The Reason Behind A Possible Tax Hike In Lubbock - KCBD NewsChannel 11 Lubbock


The Reason Behind A Possible Tax Hike In Lubbock

NewsChannel 11 is learns where the money would be going, should the city increase its tax rate. We told you two weeks ago, that Lubbock city manager Lee Ann Dumbauld proposed a three cent tax rate increase. The proposal comes after three years of council voting to lower taxes to offset rising appraisal numbers.

NewsChannel 11's Jennifer Vogel obtained a copy of the city's budget which will be discussed at the city council meeting this Thursday. She explains why taxes might go up.

The budget shows exactly where costs have gone up. And basically, just like for us at home, businesses like the city of Lubbock are seeing inflation increases in energy costs, fuel, and health care.

During the last city council work session, Lubbock city manager, Lee Ann Dumbauld, proposed raising the city tax rate.  In the budget proposal for the fiscal year 2006-2007, Dumbauld defends her proposal by saying, "when the cost of services increase at a greater rate than the assessed value, it may be necessary to maintain the current rate or even increase the rate to continue to provide the same level of service the citizens have come to expect."

In the report, Dumbauld outlines the inflation costs that she believes the city should expect;

  • $2.29 million in healthcare costs, after the city cuts employee dental plans
  • $2.29 million cost of living raise for firefighters
  • More than $872,000 in salaries for new fire fighters and police officers
  • More than $651,000 for fuel inflation
  • $1.29 million in electricity, natural gas, water and wastewater
  • $1.42 million for new city vehicles and police cars
  • More than $472,000 for park maintenance and staff
  • $285,000 for new computers and healthcare for it's I.T. staff.

Dumbauld says a three cent tax increase is needed to continue these services. But city council members Jim Gilbreath and John Leonard told NewsChannel 11, it's not a revenue problem, it's a spending problem, and they want to cut before they raise.

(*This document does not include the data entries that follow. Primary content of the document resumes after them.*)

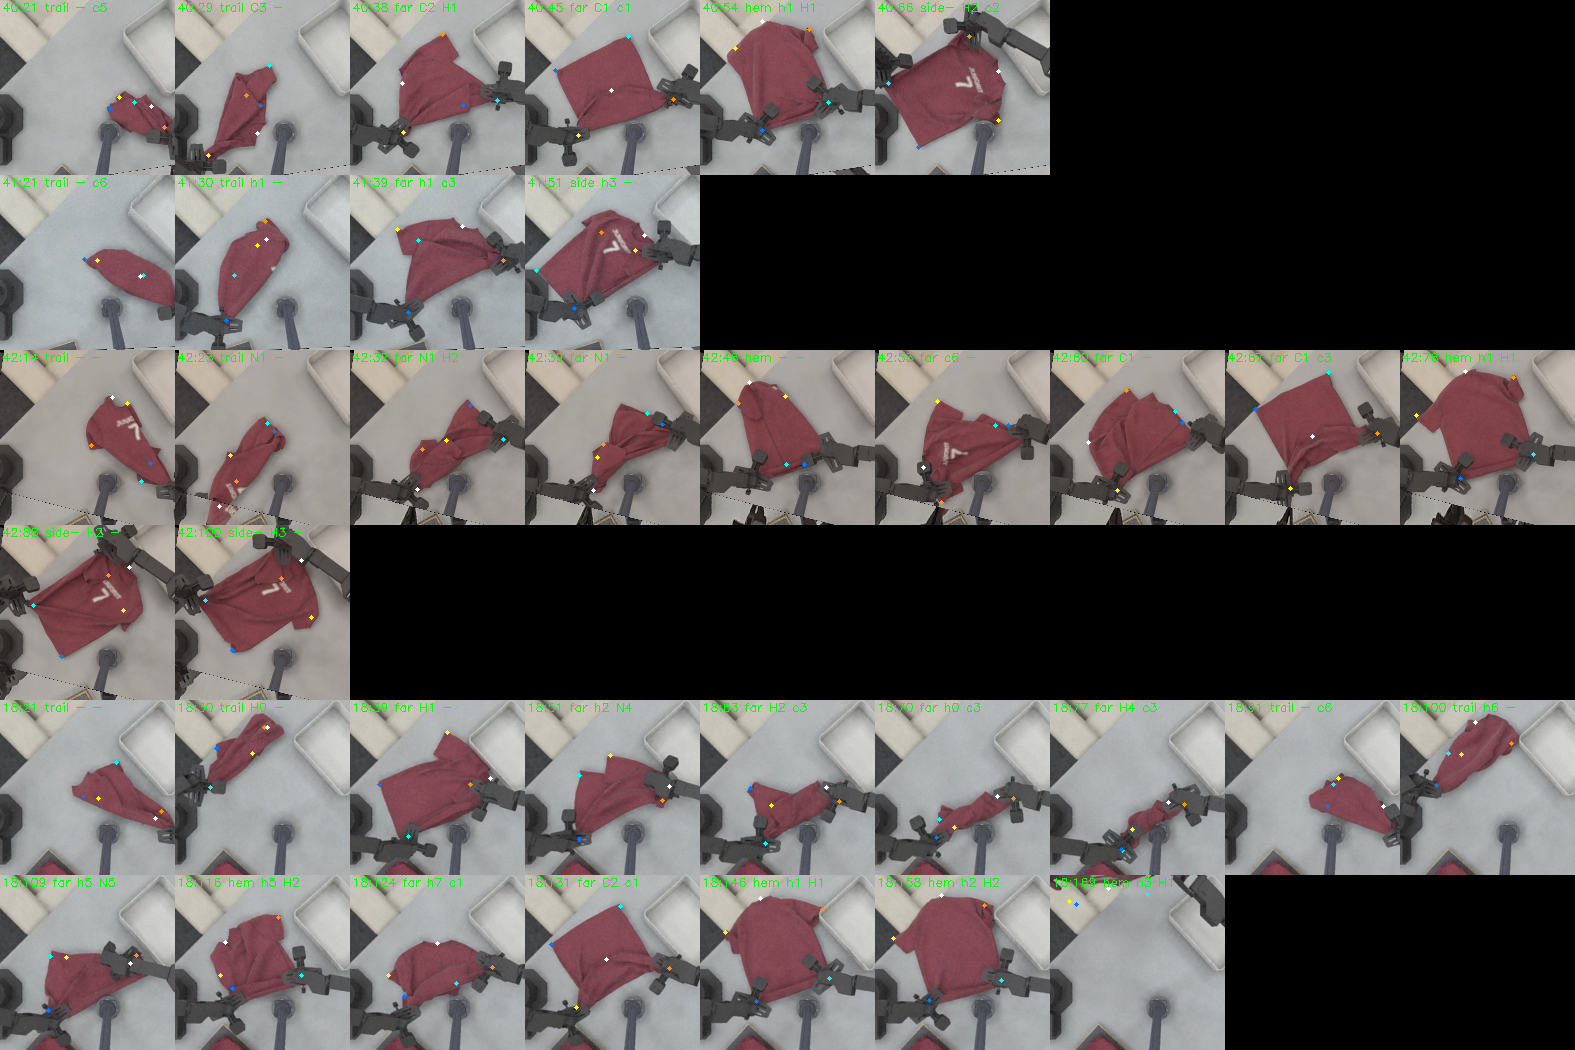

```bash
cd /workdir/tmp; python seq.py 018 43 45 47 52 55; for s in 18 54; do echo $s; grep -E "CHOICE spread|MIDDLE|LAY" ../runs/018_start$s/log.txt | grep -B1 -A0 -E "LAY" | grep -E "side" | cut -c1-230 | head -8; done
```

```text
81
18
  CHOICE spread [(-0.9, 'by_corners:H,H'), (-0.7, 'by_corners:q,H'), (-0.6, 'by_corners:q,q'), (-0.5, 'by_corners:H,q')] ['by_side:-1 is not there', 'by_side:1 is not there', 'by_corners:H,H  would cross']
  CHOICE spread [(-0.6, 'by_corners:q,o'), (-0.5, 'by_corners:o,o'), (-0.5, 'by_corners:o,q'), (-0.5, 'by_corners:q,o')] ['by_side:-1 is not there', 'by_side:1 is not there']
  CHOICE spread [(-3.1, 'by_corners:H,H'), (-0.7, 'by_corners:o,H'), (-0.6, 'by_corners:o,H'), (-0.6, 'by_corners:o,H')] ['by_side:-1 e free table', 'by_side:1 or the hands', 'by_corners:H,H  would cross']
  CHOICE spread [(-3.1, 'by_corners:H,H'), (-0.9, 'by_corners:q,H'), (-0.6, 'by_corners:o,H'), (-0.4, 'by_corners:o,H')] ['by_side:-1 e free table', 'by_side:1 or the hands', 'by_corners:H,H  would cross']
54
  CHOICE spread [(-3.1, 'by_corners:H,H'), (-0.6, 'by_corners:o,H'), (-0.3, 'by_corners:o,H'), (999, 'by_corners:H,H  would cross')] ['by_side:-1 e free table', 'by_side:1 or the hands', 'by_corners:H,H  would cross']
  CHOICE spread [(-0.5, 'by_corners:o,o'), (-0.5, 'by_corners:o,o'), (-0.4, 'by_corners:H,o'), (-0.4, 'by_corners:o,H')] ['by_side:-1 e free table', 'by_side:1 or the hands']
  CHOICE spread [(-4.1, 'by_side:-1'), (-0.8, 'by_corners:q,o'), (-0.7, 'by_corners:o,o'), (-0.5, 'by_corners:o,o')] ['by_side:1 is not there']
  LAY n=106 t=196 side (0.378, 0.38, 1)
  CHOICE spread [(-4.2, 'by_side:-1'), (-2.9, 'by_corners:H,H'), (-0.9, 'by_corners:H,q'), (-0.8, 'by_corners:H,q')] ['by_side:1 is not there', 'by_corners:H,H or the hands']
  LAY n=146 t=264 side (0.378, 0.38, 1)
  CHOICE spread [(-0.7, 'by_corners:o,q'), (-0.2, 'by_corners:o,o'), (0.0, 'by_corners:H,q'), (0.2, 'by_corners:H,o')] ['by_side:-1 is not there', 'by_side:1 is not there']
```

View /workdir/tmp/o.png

We spoke with our Mayor and City Council members about their thoughts on raising taxes, and here is their opinion at this early stage: David Miller, Floyd Price, and Phyllis Jones are undecided until they get more information. Gary Boren, John Leonard, and Jim Gilbreath are against raising taxes at this point, and Linda DeLeon failed to return our phone calls to provide a comment.

Again, the city council will have their first reading on the tax proposal this Thursday, but it will not be a final deciding vote until the entire budget process is over, and a public hearing is held.